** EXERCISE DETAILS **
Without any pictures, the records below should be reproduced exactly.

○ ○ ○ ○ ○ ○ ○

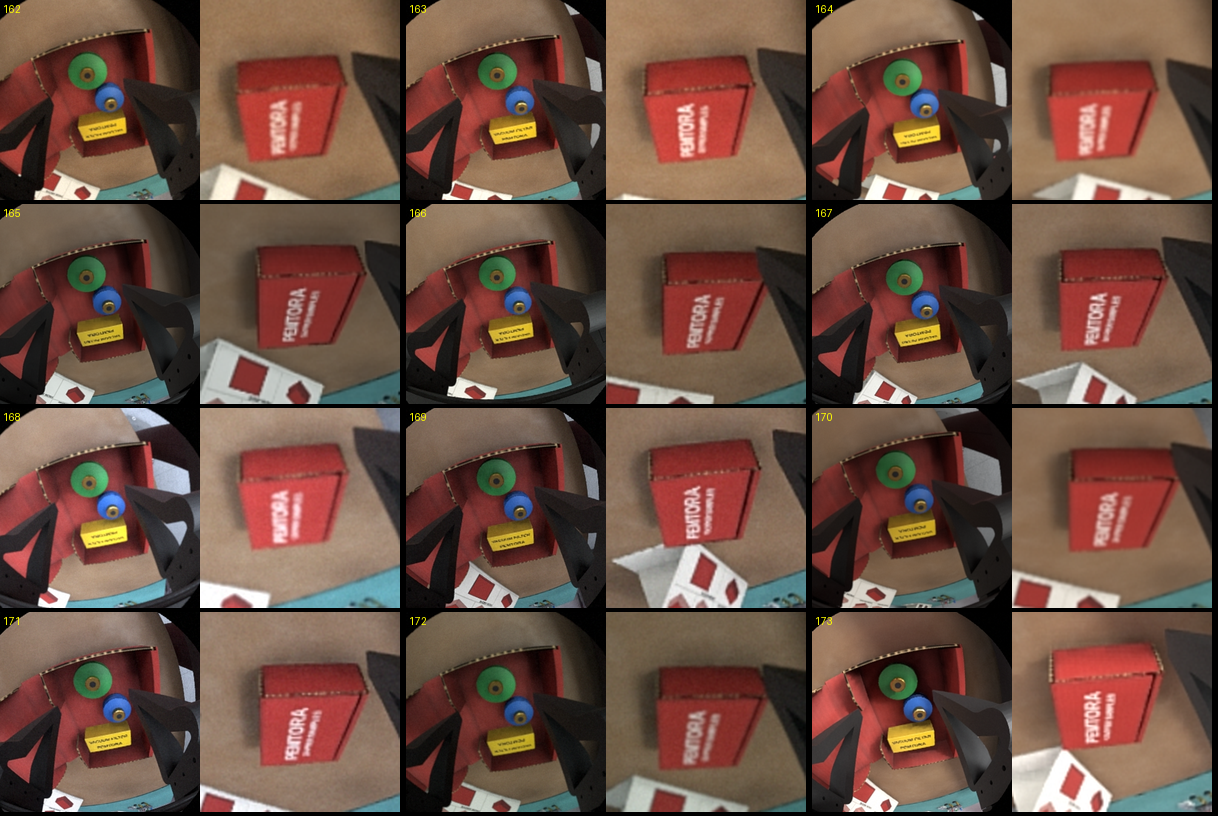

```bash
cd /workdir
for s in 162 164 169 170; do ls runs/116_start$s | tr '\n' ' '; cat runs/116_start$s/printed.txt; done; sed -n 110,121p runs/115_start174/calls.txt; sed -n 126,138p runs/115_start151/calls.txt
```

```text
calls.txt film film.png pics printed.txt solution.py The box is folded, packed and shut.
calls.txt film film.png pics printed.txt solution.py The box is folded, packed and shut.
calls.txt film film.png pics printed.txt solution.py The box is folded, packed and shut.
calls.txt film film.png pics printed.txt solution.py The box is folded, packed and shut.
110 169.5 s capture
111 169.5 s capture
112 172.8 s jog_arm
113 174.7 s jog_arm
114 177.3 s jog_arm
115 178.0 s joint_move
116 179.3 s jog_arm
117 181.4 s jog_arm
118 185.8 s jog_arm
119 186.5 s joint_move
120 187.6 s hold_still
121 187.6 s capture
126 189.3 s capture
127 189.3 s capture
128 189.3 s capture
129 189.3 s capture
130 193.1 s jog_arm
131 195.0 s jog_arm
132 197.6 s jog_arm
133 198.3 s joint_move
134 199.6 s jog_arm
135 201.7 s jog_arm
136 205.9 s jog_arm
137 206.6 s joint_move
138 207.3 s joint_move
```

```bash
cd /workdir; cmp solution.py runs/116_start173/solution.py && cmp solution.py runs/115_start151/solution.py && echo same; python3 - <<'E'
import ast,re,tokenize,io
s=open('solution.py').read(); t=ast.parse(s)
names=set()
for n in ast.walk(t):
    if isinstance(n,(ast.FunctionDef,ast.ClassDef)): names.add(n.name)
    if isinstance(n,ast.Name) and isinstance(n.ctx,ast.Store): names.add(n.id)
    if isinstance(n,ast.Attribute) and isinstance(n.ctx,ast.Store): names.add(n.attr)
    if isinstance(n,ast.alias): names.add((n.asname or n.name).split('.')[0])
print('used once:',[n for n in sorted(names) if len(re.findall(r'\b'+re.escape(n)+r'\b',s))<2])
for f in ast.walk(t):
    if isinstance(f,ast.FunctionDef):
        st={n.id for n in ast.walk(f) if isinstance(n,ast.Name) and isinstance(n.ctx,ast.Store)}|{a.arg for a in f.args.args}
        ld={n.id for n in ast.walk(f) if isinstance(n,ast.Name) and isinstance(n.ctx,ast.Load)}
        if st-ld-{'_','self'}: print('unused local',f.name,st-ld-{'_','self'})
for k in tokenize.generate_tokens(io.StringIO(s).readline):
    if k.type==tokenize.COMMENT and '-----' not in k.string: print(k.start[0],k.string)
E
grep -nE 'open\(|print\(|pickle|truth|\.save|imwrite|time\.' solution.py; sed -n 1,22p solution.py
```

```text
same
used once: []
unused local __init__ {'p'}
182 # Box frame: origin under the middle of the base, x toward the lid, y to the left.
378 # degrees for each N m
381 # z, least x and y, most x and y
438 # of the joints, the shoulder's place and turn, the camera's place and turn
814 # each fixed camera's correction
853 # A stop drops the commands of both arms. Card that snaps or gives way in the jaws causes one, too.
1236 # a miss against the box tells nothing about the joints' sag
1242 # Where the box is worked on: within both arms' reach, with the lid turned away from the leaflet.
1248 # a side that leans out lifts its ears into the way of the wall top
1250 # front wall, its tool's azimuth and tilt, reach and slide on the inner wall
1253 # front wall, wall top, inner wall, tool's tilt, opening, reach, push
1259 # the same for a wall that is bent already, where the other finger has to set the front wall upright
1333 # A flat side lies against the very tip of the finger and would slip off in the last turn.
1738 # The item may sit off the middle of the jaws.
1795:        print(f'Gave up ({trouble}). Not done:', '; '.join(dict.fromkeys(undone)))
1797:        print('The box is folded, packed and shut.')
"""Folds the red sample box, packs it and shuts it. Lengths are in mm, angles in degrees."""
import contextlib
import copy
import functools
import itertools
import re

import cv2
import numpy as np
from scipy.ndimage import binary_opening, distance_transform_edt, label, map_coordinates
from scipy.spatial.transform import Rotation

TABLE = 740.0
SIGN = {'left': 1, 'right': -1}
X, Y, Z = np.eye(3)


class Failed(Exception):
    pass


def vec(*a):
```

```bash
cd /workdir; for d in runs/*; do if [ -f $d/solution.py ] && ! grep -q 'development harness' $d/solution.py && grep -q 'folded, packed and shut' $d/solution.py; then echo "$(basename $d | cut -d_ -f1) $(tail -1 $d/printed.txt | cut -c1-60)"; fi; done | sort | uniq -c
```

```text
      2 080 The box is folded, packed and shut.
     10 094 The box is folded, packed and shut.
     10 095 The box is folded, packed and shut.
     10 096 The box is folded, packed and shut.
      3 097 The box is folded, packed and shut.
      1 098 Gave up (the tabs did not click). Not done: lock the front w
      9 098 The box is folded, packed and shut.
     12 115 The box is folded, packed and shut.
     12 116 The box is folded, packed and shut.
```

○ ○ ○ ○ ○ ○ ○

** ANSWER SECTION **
```bash
cd /workdir
for s in 162 164 169 170; do ls runs/116_start$s | tr '\n' ' '; cat runs/116_start$s/printed.txt; done; sed -n 110,121p runs/115_start174/calls.txt; sed -n 126,138p runs/115_start151/calls.txt
```

```text
calls.txt film film.png pics printed.txt solution.py The box is folded, packed and shut.
calls.txt film film.png pics printed.txt solution.py The box is folded, packed and shut.
calls.txt film film.png pics printed.txt solution.py The box is folded, packed and shut.
calls.txt film film.png pics printed.txt solution.py The box is folded, packed and shut.
110 169.5 s capture
111 169.5 s capture
112 172.8 s jog_arm
113 174.7 s jog_arm
114 177.3 s jog_arm
115 178.0 s joint_move
116 179.3 s jog_arm
117 181.4 s jog_arm
118 185.8 s jog_arm
119 186.5 s joint_move
120 187.6 s hold_still
121 187.6 s capture
126 189.3 s capture
127 189.3 s capture
128 189.3 s capture
129 189.3 s capture
130 193.1 s jog_arm
131 195.0 s jog_arm
132 197.6 s jog_arm
133 198.3 s joint_move
134 199.6 s jog_arm
135 201.7 s jog_arm
136 205.9 s jog_arm
137 206.6 s joint_move
138 207.3 s joint_move
```

```bash
cd /workdir; cmp solution.py runs/116_start173/solution.py && cmp solution.py runs/115_start151/solution.py && echo same; python3 - <<'E'
import ast,re,tokenize,io
s=open('solution.py').read(); t=ast.parse(s)
names=set()
for n in ast.walk(t):
    if isinstance(n,(ast.FunctionDef,ast.ClassDef)): names.add(n.name)
    if isinstance(n,ast.Name) and isinstance(n.ctx,ast.Store): names.add(n.id)
    if isinstance(n,ast.Attribute) and isinstance(n.ctx,ast.Store): names.add(n.attr)
    if isinstance(n,ast.alias): names.add((n.asname or n.name).split('.')[0])
print('used once:',[n for n in sorted(names) if len(re.findall(r'\b'+re.escape(n)+r'\b',s))<2])
for f in ast.walk(t):
    if isinstance(f,ast.FunctionDef):
        st={n.id for n in ast.walk(f) if isinstance(n,ast.Name) and isinstance(n.ctx,ast.Store)}|{a.arg for a in f.args.args}
        ld={n.id for n in ast.walk(f) if isinstance(n,ast.Name) and isinstance(n.ctx,ast.Load)}
        if st-ld-{'_','self'}: print('unused local',f.name,st-ld-{'_','self'})
for k in tokenize.generate_tokens(io.StringIO(s).readline):
    if k.type==tokenize.COMMENT and '-----' not in k.string: print(k.start[0],k.string)
E
grep -nE 'open\(|print\(|pickle|truth|\.save|imwrite|time\.' solution.py; sed -n 1,22p solution.py
```

```text
same
used once: []
unused local __init__ {'p'}
182 # Box frame: origin under the middle of the base, x toward the lid, y to the left.
378 # degrees for each N m
381 # z, least x and y, most x and y
438 # of the joints, the shoulder's place and turn, the camera's place and turn
814 # each fixed camera's correction
853 # A stop drops the commands of both arms. Card that snaps or gives way in the jaws causes one, too.
1236 # a miss against the box tells nothing about the joints' sag
1242 # Where the box is worked on: within both arms' reach, with the lid turned away from the leaflet.
1248 # a side that leans out lifts its ears into the way of the wall top
1250 # front wall, its tool's azimuth and tilt, reach and slide on the inner wall
1253 # front wall, wall top, inner wall, tool's tilt, opening, reach, push
1259 # the same for a wall that is bent already, where the other finger has to set the front wall upright
1333 # A flat side lies against the very tip of the finger and would slip off in the last turn.
1738 # The item may sit off the middle of the jaws.
1795:        print(f'Gave up ({trouble}). Not done:', '; '.join(dict.fromkeys(undone)))
1797:        print('The box is folded, packed and shut.')
"""Folds the red sample box, packs it and shuts it. Lengths are in mm, angles in degrees."""
import contextlib
import copy
import functools
import itertools
import re

import cv2
import numpy as np
from scipy.ndimage import binary_opening, distance_transform_edt, label, map_coordinates
from scipy.spatial.transform import Rotation

TABLE = 740.0
SIGN = {'left': 1, 'right': -1}
X, Y, Z = np.eye(3)


class Failed(Exception):
    pass


def vec(*a):
```

```bash
cd /workdir; for d in runs/*; do if [ -f $d/solution.py ] && ! grep -q 'development harness' $d/solution.py && grep -q 'folded, packed and shut' $d/solution.py; then echo "$(basename $d | cut -d_ -f1) $(tail -1 $d/printed.txt | cut -c1-60)"; fi; done | sort | uniq -c
```

```text
      2 080 The box is folded, packed and shut.
     10 094 The box is folded, packed and shut.
     10 095 The box is folded, packed and shut.
     10 096 The box is folded, packed and shut.
      3 097 The box is folded, packed and shut.
      1 098 Gave up (the tabs did not click). Not done: lock the front w
      9 098 The box is folded, packed and shut.
     12 115 The box is folded, packed and shut.
     12 116 The box is folded, packed and shut.
```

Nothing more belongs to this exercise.